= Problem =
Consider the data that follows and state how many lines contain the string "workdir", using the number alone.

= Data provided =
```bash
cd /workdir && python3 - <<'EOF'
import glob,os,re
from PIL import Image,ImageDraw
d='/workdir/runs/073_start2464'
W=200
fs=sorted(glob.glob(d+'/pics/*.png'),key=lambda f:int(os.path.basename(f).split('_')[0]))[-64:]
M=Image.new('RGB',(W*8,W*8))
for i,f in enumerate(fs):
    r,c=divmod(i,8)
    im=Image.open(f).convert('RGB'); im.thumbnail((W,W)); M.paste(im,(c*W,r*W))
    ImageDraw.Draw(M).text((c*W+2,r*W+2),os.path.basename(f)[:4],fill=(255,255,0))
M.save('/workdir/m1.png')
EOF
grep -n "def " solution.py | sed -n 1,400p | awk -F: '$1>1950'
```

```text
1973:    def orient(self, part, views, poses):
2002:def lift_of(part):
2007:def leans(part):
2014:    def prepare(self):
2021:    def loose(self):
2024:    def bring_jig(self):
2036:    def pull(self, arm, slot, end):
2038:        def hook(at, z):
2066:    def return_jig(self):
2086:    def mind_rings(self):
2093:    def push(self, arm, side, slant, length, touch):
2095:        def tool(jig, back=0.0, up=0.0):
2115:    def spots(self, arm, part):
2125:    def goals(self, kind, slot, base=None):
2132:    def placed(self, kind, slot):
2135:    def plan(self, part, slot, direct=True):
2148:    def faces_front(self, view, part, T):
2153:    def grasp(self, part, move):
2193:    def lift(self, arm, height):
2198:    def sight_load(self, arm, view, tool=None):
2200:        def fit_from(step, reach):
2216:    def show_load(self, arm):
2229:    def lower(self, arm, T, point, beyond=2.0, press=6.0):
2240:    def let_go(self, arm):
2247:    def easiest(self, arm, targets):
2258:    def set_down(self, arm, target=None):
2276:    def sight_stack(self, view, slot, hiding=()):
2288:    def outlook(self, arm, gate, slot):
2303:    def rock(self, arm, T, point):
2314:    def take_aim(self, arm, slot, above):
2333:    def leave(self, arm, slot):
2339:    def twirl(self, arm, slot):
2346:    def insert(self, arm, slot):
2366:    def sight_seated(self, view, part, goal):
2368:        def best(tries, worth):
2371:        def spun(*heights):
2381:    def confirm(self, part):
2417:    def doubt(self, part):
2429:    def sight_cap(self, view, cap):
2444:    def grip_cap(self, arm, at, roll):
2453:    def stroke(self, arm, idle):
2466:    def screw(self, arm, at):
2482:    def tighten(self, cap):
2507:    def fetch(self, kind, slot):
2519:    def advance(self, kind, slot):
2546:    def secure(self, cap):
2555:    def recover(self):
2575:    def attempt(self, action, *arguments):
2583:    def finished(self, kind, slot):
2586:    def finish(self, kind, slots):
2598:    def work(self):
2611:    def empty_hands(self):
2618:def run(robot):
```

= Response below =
3